Valère Staraselski

L’Adieu aux rois, Paris janvier 1794
"La Révolution reste encore à découvrir"
Rémi Boyer - L’Humanité - 10 septembre 2013

Ce roman historique met en scène dans un huis-clos intense et révélateur quatre hommes à Paris en pleine Révolution. Le royaliste Ferdinand Gautier, catholique fervent et organiste titulaire des orgues de l’abbatiale de Saint-Denis, Marc-Antoine Doudeauville, avocat robespierriste, Georges de Coursault et André de Maisonseule. L’enjeu de cette rencontre est la rédaction d’un mémoire destiné à Sebastien Bréhal, ami de Doudeauville, demeurant en Amérique et soucieux de connaître la situation du pays.

Valère Staraselski réussit à mettre en scène dans la pièce unique d’un appartement les enjeux, les paradoxes et les excès de cette Révolution que nous croyons bien à tort connaître, depuis les bancs de l’école.

Deux axes, tantôt parallèles, tantôt se croisant avec harmonie, tantôt se heurtant violemment, supportent l’écriture originale de ce texte. Le premier concerne l’exhumation des cadavres des rois et reines de France enterrés à Saint-Denis (devenue Franciade sous la Révolution) : démontage des monuments funéraires, récupération des matériaux réutilisables et des richesses puis transfert des cadavres dans deux fosses communes. Une profanation d’une violence inouïe pour Ferdinand Gautier et nombre de royalistes ou plus simplement de croyants. D’autres y voient un acte de justice, une « rectification » de l’histoire qui rend en quelque sorte les rois et reines aux peuples. Certains y voient une occasion de pillages, d’émotions malsaines, de vengeances, de ricanements et de beuveries. Le second axe concerne Robespierre que l’histoire, réductionniste, considère trop souvent comme sanguinaire et responsable des excès révolutionnaires.

Doudeauville va extraire des discours de Robespierre et de quelques autres témoignages de l’époque de quoi restituer un Robespierre mesuré, distant, soucieux d’éviter les pièges des passions guerrières et vengeresses, un homme d’abord préoccupé du politis et de la souveraineté du peuple, qui se heurtera au mur de la bêtise intransigeante et des intérêts particuliers quand lui voulait inviter au gouvernement et à la vision politiques.

Davantage que Robespierre, c’est, une fois encore, la démocratie et les principes et valeurs de la République que Valère Staraselski veut défendre. Comme très souvent dans ses écrits, il évoque le passé pour nous parler d’aujourd’hui et du futur que nous voulons établir.

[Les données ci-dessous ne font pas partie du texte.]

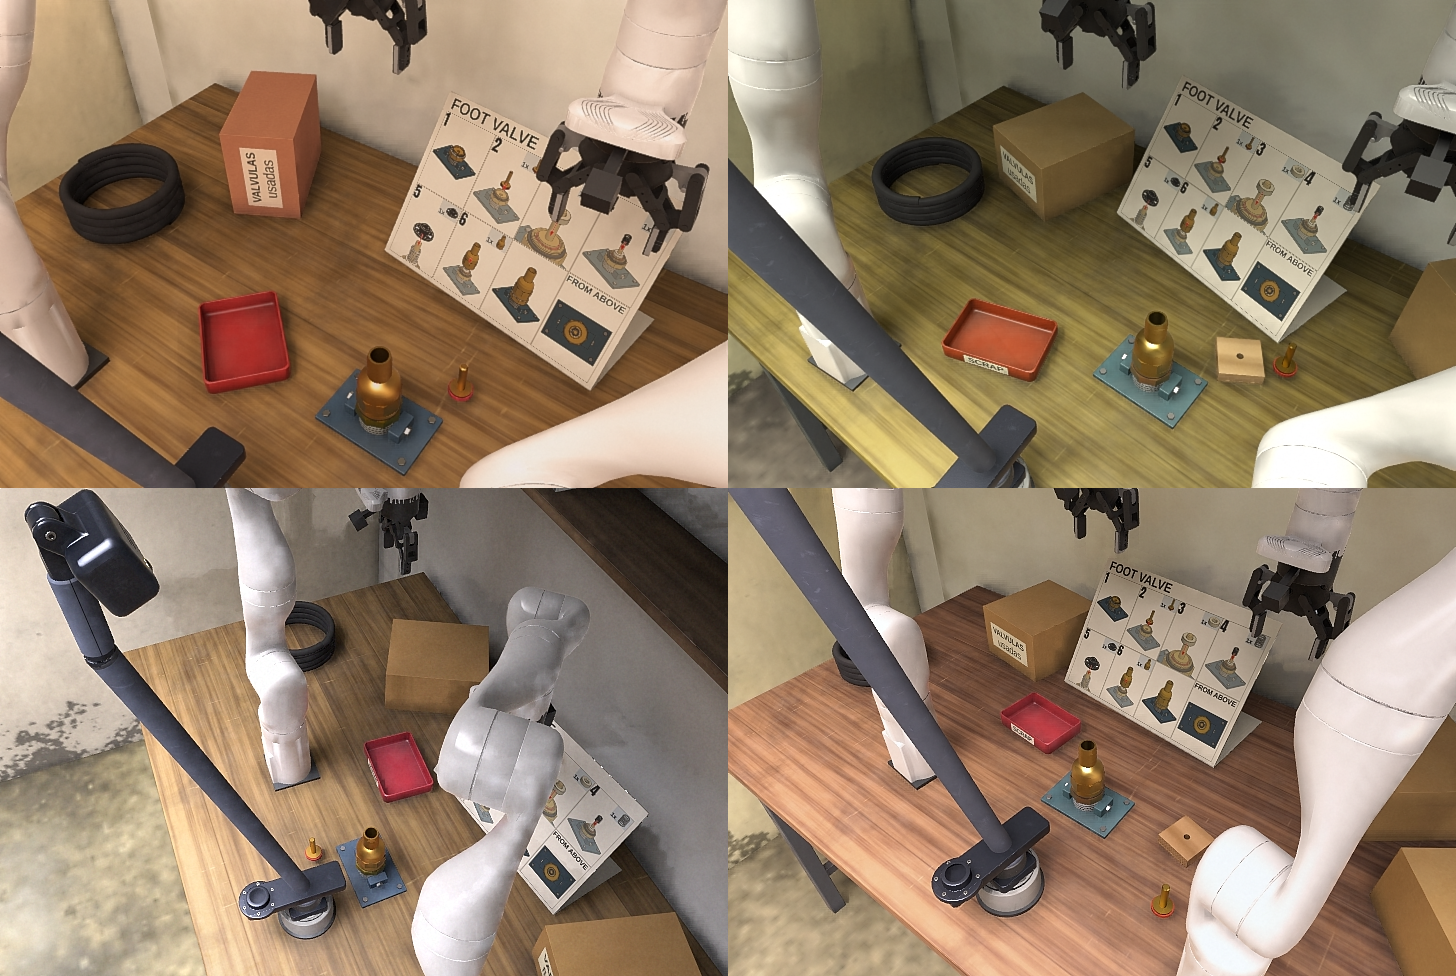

En choisissant une construction littéraire risquée mais parfaitement maîtrisée, basée sur une étude érudite des documents, il maintient le lecteur dans la tension controversée d’une époque. La richesse subtile des émotions, des pensées, des propos, des gestes anodins mais si parlants des acteurs de ce huis-clos rend compte de l’extraordinaire complexité de l’époque la plus marquante, la plus bouleversante du dernier millénaire, un océan d’intranquillité fécond de libertés pour la plupart niées ou refusées encore de nos jours.
Dans le style sobre et élégant qui le caractérise Valère Staraselski poursuit son inlassable œuvre d’éveil de la conscience politique et de l’éthique sociétale, si absentes de ce début de siècle, si urgemment nécessaires.

Rémi Boyer

L’auteur sera présent au village du livre de la Fête de l’Humanité.